Das Seltsame an dieser Wirtschaftskrise ist, dass man sie auf der Straße nicht sieht. Anders als in der Depression nach 1929 gibt es keine Massenaufläufe vor den Börsen. Keine arbeitslosen Familien, die, da obdachlos, in Notunterkünften untergebracht werden müssen. Keine verzweifelten Menschen, die mit selbst gemalten Schildern um den Hals das Letzte anbieten, was sie noch haben – sich selbst.

Das Irritierende an dieser Krise ist, dass es so viele gute Nachrichten gibt. Die Zahl der Arbeitslosen ist niedrig. Die Verbraucherstimmung steigt. Und die Einzelhändler sind optimistisch fürs Weihnachtsgeschäft.

Das Erschreckende aber ist der Ausblick. Laut Bundesbank wird die deutsche Wirtschaft 2009 um ein Prozent schrumpfen – und für einen Augenblick könnte man denken: Ein Prozent, das ist doch gar nicht schlimm. Doch in Wahrheit wäre es der schwerste Wachstumseinbruch der Nachkriegszeit. Jedes dritte Unternehmen will im kommenden Jahr Stellen streichen. Binnen zwei Jahren, so die Industrieländerorganisation OECD, könnte es in Deutschland dramatische Arbeitsplatzverluste geben. Allein in der Autoindustrie, schätzen Experten, stehen 100.000 der insgesamt 760.000 Jobs auf der Kippe. Alles Panikmache oder begründete Angst?

Niemand kann seriös beantworten, wie schwer die Rezession tatsächlich wird – und wie lange sie dauern könnte. Auch die Regierung schwankt zwischen Wunsch und Wirklichkeit.

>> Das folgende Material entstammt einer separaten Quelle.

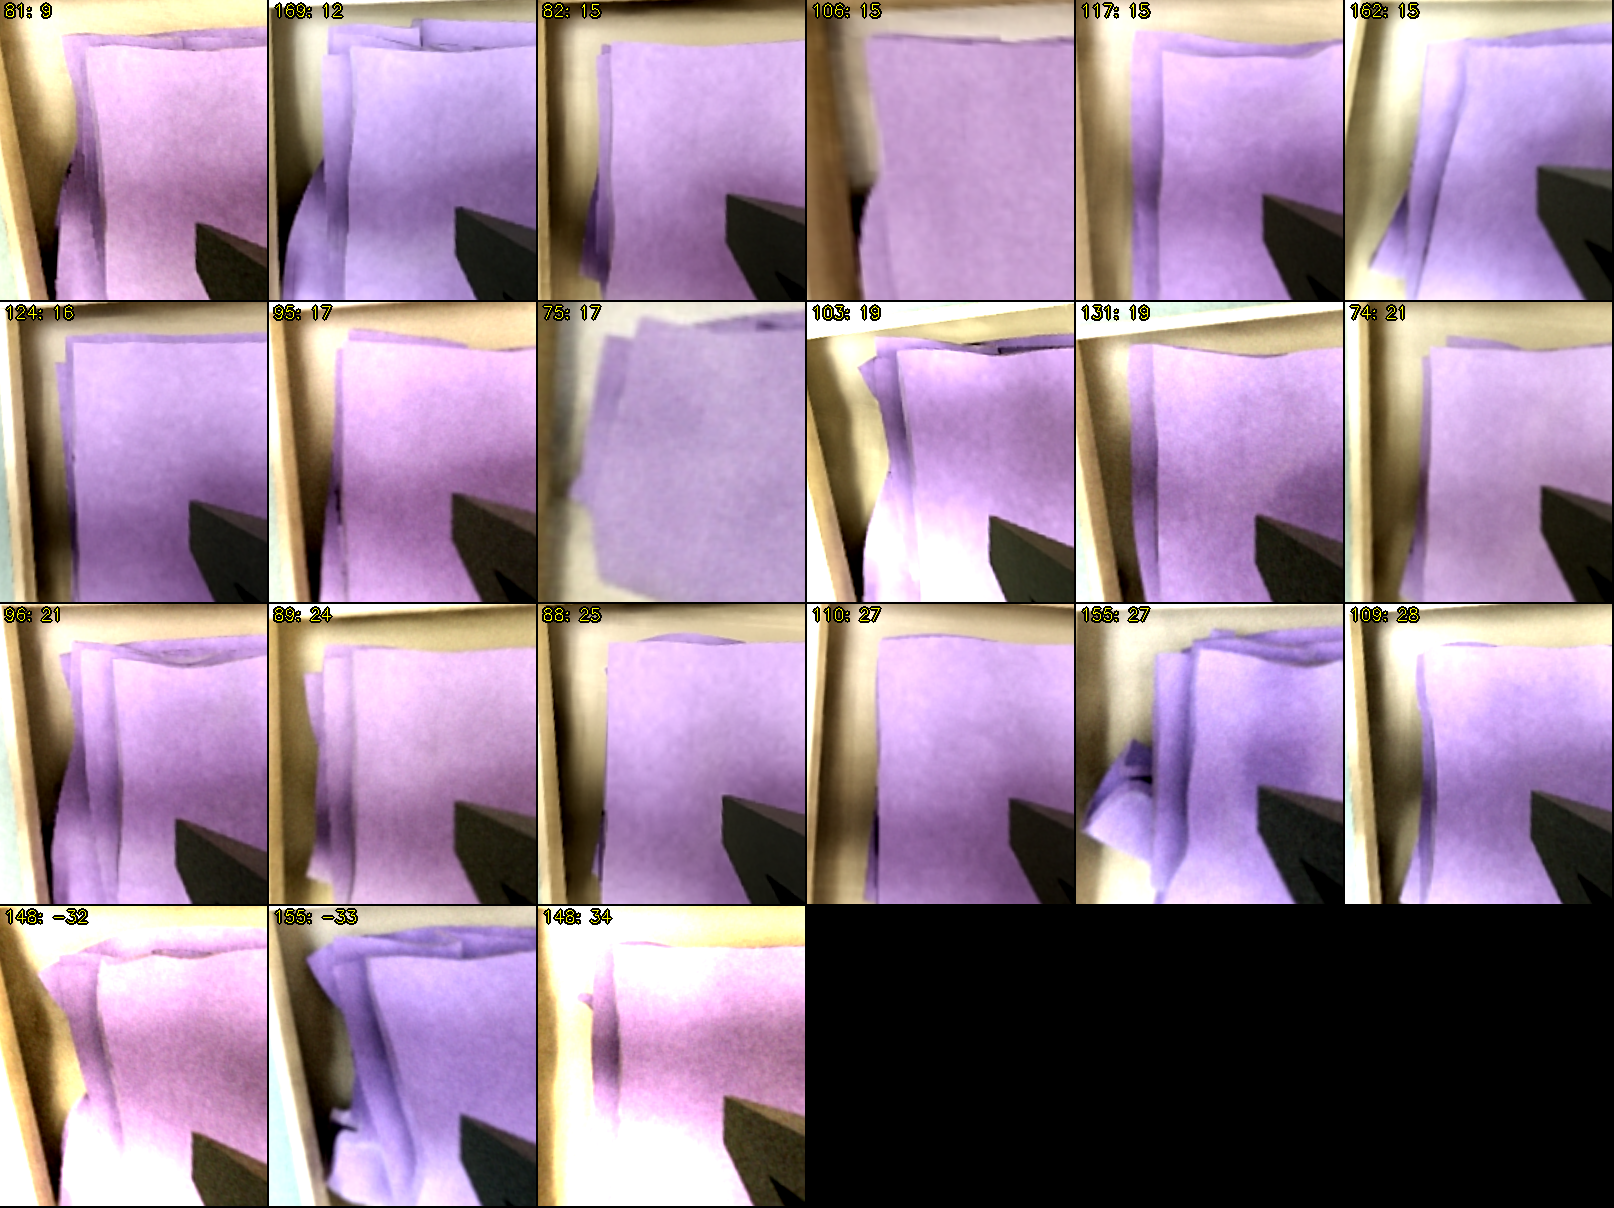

Zur Idealwelt der Großen Koalition gehört, dass sich die guten Nachrichten im kommenden Jahr fortsetzen – und dass Deutschland mit einem Konjunkturpäckchen im Zwergenformat durch die Krise kommt, wie es gerade in Berlin beschlossen wurde. Gestützt auf diese Annahme, wehrt sich die Kanzlerin gegen alle Rufe nach Steuersenkungen aus der eigenen Partei. Und der Finanzminister pfeift die eigenen Ministeriumsbeamten zurück, die untereinander darüber nachdenken, mit Konsumschecks die Binnennachfrage zu stärken.